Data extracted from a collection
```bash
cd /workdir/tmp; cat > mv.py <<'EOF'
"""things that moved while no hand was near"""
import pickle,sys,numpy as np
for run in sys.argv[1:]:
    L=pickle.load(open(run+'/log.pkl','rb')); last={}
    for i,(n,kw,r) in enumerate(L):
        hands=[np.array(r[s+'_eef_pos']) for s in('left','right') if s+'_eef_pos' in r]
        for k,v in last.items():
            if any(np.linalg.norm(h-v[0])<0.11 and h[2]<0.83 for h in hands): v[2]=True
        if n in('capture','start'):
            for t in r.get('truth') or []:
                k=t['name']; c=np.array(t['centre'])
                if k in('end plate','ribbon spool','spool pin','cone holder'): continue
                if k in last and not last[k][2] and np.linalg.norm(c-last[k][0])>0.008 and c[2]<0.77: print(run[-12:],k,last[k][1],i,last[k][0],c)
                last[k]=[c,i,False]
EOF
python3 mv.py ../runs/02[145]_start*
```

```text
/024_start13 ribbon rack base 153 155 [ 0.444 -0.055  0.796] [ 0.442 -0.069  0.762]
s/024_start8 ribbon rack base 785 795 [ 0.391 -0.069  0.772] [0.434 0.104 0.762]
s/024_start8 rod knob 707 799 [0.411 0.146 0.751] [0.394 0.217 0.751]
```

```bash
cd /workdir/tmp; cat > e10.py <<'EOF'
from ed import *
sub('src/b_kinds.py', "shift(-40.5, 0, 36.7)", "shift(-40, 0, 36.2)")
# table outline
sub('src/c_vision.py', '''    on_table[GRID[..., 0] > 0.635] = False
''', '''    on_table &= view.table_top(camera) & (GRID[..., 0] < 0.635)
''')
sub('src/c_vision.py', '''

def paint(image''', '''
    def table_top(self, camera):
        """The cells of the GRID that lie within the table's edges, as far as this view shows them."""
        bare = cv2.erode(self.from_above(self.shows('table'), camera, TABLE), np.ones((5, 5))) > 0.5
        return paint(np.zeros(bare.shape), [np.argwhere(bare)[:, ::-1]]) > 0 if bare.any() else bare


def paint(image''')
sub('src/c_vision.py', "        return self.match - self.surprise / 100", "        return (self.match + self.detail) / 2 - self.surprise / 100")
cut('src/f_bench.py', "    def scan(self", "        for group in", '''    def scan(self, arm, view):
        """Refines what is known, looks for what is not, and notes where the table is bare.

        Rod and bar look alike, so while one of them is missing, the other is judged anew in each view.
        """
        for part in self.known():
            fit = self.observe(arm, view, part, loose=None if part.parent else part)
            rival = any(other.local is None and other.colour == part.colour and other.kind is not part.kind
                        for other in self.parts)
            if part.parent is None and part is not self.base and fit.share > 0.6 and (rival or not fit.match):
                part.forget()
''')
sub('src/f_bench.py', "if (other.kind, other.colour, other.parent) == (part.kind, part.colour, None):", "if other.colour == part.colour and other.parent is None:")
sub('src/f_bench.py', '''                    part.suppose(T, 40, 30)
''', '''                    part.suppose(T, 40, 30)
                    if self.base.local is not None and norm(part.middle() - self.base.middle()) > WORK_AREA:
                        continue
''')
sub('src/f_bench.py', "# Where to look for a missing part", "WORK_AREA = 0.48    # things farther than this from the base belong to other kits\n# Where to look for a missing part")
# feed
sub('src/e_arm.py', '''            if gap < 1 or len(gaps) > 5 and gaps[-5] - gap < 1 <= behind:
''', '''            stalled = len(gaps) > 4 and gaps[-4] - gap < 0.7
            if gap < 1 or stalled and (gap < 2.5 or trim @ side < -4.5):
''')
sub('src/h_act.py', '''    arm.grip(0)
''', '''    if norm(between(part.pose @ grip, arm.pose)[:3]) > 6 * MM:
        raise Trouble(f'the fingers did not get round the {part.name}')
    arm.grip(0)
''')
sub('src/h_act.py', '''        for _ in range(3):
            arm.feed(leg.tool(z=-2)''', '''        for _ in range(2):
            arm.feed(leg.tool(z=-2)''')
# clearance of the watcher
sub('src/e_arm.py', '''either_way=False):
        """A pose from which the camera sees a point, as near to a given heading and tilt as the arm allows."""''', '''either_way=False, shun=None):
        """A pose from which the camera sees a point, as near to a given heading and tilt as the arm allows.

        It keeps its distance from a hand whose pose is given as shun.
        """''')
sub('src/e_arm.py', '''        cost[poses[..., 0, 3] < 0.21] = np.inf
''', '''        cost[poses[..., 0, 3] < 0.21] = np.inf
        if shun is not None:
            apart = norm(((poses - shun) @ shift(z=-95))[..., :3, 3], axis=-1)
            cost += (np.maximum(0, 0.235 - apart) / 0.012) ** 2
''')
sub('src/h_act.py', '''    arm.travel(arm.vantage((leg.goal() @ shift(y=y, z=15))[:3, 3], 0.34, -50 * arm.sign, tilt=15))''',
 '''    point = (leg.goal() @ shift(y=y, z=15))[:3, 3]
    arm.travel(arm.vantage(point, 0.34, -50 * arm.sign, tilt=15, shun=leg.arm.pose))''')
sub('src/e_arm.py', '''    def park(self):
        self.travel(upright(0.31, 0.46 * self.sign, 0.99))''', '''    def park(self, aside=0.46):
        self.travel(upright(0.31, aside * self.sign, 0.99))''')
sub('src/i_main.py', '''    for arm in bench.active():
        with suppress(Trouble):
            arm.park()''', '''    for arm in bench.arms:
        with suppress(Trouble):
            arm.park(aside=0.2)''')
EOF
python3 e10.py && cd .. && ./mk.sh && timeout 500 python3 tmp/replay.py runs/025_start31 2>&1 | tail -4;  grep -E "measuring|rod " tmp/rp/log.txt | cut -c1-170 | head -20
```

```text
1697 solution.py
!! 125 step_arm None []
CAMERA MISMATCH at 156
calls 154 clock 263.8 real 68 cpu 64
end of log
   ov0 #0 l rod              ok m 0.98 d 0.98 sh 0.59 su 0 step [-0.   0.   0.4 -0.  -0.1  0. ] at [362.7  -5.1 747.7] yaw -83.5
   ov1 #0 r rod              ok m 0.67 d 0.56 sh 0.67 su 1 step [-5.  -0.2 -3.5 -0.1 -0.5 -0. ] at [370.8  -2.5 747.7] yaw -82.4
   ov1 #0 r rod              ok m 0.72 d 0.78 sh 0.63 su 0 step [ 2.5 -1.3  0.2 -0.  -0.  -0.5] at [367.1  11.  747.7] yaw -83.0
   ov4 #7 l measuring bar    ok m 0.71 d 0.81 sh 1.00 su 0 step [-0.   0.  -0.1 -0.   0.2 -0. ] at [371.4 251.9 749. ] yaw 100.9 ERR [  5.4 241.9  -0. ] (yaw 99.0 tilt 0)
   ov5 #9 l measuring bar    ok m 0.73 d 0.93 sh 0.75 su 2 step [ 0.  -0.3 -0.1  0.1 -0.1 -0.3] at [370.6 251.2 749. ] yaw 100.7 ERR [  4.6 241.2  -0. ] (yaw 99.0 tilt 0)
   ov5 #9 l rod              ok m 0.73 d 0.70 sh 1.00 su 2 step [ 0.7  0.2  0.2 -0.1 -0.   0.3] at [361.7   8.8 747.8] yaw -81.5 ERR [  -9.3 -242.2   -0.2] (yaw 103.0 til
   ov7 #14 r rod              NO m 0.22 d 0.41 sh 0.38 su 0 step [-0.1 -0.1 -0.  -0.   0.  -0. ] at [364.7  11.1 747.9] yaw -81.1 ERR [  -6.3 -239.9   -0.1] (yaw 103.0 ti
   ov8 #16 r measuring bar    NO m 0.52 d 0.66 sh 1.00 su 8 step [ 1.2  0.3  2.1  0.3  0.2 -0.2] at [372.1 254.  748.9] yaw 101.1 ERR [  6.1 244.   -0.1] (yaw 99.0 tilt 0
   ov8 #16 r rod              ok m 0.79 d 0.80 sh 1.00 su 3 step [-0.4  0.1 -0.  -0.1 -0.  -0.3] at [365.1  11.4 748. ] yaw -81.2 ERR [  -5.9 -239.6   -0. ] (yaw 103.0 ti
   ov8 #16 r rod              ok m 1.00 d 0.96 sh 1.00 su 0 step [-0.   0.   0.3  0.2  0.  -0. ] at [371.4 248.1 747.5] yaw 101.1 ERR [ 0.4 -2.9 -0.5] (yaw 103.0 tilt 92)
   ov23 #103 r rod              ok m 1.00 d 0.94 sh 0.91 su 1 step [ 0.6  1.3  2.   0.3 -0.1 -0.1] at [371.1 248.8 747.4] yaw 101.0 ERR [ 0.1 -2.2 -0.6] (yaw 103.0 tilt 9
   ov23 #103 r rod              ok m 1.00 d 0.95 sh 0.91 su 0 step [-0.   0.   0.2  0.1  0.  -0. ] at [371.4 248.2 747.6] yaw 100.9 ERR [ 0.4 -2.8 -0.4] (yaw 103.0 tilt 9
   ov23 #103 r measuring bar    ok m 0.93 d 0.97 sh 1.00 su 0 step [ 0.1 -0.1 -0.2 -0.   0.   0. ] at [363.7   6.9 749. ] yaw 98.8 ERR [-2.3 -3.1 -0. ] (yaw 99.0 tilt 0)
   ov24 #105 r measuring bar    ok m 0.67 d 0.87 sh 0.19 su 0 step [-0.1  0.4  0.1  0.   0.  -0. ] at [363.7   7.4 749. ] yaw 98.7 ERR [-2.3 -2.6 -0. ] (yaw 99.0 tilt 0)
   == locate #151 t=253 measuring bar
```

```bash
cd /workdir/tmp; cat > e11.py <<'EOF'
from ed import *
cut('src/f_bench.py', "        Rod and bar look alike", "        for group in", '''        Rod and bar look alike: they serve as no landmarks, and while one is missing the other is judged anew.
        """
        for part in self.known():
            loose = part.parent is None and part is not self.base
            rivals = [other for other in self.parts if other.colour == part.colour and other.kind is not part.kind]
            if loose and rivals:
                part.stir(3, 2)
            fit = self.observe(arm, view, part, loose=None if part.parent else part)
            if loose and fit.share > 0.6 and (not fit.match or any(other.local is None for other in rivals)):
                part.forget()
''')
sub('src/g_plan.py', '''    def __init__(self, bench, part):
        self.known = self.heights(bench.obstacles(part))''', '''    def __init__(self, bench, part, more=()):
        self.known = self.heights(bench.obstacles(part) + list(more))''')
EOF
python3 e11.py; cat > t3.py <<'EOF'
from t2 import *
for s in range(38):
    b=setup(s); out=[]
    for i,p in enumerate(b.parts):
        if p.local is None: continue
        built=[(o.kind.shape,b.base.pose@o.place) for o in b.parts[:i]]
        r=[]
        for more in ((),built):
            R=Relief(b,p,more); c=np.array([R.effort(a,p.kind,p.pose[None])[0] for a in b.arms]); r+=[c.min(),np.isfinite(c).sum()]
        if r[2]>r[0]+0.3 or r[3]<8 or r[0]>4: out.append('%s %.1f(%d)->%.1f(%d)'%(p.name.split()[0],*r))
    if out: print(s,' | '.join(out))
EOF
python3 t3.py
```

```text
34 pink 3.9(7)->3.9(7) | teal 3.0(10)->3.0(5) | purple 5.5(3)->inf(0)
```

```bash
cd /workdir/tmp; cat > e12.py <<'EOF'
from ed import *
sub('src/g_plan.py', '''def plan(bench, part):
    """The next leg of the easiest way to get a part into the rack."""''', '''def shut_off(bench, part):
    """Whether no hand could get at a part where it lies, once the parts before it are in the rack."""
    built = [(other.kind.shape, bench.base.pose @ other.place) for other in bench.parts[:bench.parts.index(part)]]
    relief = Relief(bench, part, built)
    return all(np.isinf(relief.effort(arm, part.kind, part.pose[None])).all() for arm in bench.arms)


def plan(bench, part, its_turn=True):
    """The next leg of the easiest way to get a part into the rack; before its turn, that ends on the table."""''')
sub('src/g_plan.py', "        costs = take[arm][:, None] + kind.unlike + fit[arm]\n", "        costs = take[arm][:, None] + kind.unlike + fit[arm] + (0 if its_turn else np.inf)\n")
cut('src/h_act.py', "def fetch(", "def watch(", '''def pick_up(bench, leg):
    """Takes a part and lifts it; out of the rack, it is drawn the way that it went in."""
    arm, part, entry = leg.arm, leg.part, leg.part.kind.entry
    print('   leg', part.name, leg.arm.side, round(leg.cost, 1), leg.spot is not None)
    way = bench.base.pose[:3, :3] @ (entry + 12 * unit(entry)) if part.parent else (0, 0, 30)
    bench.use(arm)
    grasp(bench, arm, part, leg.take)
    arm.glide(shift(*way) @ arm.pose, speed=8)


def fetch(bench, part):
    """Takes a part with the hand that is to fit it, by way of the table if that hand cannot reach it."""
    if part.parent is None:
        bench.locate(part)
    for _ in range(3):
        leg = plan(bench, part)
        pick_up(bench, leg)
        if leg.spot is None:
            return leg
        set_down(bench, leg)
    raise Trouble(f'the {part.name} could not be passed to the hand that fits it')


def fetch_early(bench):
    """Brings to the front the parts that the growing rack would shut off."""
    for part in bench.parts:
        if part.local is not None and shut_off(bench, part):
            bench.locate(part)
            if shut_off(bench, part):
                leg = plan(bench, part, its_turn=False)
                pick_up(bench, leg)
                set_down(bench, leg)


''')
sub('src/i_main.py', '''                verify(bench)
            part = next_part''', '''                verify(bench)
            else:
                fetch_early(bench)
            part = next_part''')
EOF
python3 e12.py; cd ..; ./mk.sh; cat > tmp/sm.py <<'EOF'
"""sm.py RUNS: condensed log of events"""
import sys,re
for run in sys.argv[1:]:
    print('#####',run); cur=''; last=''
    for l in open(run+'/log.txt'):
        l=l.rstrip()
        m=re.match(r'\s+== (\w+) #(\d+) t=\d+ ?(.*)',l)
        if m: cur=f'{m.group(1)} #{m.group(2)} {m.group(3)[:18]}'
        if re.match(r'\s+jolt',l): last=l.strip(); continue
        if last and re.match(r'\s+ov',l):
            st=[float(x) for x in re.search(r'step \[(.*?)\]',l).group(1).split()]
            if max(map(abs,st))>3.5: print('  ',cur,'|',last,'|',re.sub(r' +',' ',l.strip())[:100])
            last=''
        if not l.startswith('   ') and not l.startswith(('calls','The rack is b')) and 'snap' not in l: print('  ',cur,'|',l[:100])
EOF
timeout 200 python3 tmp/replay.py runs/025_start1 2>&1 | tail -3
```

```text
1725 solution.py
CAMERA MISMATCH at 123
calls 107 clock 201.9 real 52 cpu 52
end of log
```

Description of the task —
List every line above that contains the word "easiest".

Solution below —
    """The next leg of the easiest way to get a part into the rack."""''', '''def shut_off(bench, part):
    """The next leg of the easiest way to get a part into the rack; before its turn, that ends on the table."""''')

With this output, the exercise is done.